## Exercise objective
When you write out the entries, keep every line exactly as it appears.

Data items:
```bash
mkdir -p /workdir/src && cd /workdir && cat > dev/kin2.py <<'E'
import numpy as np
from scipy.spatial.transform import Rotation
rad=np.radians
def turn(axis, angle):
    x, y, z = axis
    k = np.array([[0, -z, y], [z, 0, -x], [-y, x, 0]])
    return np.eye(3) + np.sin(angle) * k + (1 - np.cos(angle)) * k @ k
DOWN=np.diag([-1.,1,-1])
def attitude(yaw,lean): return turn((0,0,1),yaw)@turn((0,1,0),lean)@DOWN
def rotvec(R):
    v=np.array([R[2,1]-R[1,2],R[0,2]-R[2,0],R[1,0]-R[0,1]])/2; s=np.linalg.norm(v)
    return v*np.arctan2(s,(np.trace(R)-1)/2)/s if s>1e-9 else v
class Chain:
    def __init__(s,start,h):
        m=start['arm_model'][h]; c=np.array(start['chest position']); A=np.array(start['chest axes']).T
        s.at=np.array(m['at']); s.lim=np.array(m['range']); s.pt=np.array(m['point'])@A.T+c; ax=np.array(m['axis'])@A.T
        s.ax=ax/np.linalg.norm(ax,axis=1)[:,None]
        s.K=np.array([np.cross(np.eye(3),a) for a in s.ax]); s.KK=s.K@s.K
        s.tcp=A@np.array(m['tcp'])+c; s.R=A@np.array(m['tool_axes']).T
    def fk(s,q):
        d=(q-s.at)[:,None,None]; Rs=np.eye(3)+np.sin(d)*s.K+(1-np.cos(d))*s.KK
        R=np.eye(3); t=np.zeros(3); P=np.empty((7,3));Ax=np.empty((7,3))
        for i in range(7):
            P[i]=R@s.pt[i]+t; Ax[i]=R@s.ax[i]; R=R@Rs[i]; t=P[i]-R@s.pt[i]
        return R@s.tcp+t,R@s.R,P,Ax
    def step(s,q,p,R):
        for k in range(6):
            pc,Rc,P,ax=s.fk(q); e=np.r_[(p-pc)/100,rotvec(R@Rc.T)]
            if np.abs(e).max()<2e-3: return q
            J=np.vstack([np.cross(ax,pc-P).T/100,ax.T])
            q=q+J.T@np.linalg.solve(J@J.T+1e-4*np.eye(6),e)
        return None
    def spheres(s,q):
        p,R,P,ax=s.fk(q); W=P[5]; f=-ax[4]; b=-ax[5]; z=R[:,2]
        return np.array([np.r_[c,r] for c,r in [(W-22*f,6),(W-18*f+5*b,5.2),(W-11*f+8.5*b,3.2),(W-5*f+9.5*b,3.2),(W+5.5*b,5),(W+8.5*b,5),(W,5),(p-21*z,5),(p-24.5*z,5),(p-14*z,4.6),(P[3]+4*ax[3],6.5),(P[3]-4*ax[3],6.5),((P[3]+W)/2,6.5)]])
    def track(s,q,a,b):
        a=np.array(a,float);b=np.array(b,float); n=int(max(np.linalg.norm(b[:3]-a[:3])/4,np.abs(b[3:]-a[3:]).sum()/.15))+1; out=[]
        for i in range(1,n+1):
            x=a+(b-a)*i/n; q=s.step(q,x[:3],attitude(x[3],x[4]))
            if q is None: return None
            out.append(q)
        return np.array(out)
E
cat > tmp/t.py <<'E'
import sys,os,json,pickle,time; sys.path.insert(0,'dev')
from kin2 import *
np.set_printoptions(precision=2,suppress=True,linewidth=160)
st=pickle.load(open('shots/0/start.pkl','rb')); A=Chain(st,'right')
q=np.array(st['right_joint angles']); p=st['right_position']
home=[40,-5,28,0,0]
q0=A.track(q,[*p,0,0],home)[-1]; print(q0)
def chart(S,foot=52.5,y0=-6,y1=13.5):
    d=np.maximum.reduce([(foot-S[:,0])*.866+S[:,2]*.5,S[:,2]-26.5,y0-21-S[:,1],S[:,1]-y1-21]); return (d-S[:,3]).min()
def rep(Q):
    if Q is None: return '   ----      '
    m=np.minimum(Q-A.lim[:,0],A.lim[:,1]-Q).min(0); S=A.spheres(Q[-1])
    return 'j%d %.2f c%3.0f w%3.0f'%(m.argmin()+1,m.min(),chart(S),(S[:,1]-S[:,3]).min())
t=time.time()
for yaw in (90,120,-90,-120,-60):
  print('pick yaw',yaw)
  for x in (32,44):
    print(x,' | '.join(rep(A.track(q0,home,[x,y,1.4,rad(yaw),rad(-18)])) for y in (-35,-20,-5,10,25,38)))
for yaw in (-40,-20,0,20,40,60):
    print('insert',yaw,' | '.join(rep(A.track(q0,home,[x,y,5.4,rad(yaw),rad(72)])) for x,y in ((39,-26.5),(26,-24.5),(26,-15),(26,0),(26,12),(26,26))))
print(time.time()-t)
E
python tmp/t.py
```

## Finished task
```bash
mkdir -p /workdir/src && cd /workdir && cat > dev/kin2.py <<'E'
import numpy as np
from scipy.spatial.transform import Rotation
rad=np.radians
def turn(axis, angle):
    x, y, z = axis
    k = np.array([[0, -z, y], [z, 0, -x], [-y, x, 0]])
    return np.eye(3) + np.sin(angle) * k + (1 - np.cos(angle)) * k @ k
DOWN=np.diag([-1.,1,-1])
def attitude(yaw,lean): return turn((0,0,1),yaw)@turn((0,1,0),lean)@DOWN
def rotvec(R):
    v=np.array([R[2,1]-R[1,2],R[0,2]-R[2,0],R[1,0]-R[0,1]])/2; s=np.linalg.norm(v)
    return v*np.arctan2(s,(np.trace(R)-1)/2)/s if s>1e-9 else v
class Chain:
    def __init__(s,start,h):
        m=start['arm_model'][h]; c=np.array(start['chest position']); A=np.array(start['chest axes']).T
        s.at=np.array(m['at']); s.lim=np.array(m['range']); s.pt=np.array(m['point'])@A.T+c; ax=np.array(m['axis'])@A.T
        s.ax=ax/np.linalg.norm(ax,axis=1)[:,None]
        s.K=np.array([np.cross(np.eye(3),a) for a in s.ax]); s.KK=s.K@s.K
        s.tcp=A@np.array(m['tcp'])+c; s.R=A@np.array(m['tool_axes']).T
    def fk(s,q):
        d=(q-s.at)[:,None,None]; Rs=np.eye(3)+np.sin(d)*s.K+(1-np.cos(d))*s.KK
        R=np.eye(3); t=np.zeros(3); P=np.empty((7,3));Ax=np.empty((7,3))
        for i in range(7):
            P[i]=R@s.pt[i]+t; Ax[i]=R@s.ax[i]; R=R@Rs[i]; t=P[i]-R@s.pt[i]
        return R@s.tcp+t,R@s.R,P,Ax
    def step(s,q,p,R):
        for k in range(6):
            pc,Rc,P,ax=s.fk(q); e=np.r_[(p-pc)/100,rotvec(R@Rc.T)]
            if np.abs(e).max()<2e-3: return q
            J=np.vstack([np.cross(ax,pc-P).T/100,ax.T])
            q=q+J.T@np.linalg.solve(J@J.T+1e-4*np.eye(6),e)
        return None
    def spheres(s,q):
        p,R,P,ax=s.fk(q); W=P[5]; f=-ax[4]; b=-ax[5]; z=R[:,2]
        return np.array([np.r_[c,r] for c,r in [(W-22*f,6),(W-18*f+5*b,5.2),(W-11*f+8.5*b,3.2),(W-5*f+9.5*b,3.2),(W+5.5*b,5),(W+8.5*b,5),(W,5),(p-21*z,5),(p-24.5*z,5),(p-14*z,4.6),(P[3]+4*ax[3],6.5),(P[3]-4*ax[3],6.5),((P[3]+W)/2,6.5)]])
    def track(s,q,a,b):
        a=np.array(a,float);b=np.array(b,float); n=int(max(np.linalg.norm(b[:3]-a[:3])/4,np.abs(b[3:]-a[3:]).sum()/.15))+1; out=[]
        for i in range(1,n+1):
            x=a+(b-a)*i/n; q=s.step(q,x[:3],attitude(x[3],x[4]))
            if q is None: return None
            out.append(q)
        return np.array(out)
E
cat > tmp/t.py <<'E'
import sys,os,json,pickle,time; sys.path.insert(0,'dev')
from kin2 import *
np.set_printoptions(precision=2,suppress=True,linewidth=160)
st=pickle.load(open('shots/0/start.pkl','rb')); A=Chain(st,'right')
q=np.array(st['right_joint angles']); p=st['right_position']
home=[40,-5,28,0,0]
q0=A.track(q,[*p,0,0],home)[-1]; print(q0)
def chart(S,foot=52.5,y0=-6,y1=13.5):
    d=np.maximum.reduce([(foot-S[:,0])*.866+S[:,2]*.5,S[:,2]-26.5,y0-21-S[:,1],S[:,1]-y1-21]); return (d-S[:,3]).min()
def rep(Q):
    if Q is None: return '   ----      '
    m=np.minimum(Q-A.lim[:,0],A.lim[:,1]-Q).min(0); S=A.spheres(Q[-1])
    return 'j%d %.2f c%3.0f w%3.0f'%(m.argmin()+1,m.min(),chart(S),(S[:,1]-S[:,3]).min())
t=time.time()
for yaw in (90,120,-90,-120,-60):
  print('pick yaw',yaw)
  for x in (32,44):
    print(x,' | '.join(rep(A.track(q0,home,[x,y,1.4,rad(yaw),rad(-18)])) for y in (-35,-20,-5,10,25,38)))
for yaw in (-40,-20,0,20,40,60):
    print('insert',yaw,' | '.join(rep(A.track(q0,home,[x,y,5.4,rad(yaw),rad(72)])) for x,y in ((39,-26.5),(26,-24.5),(26,-15),(26,0),(26,12),(26,26))))
print(time.time()-t)
E
python tmp/t.py
```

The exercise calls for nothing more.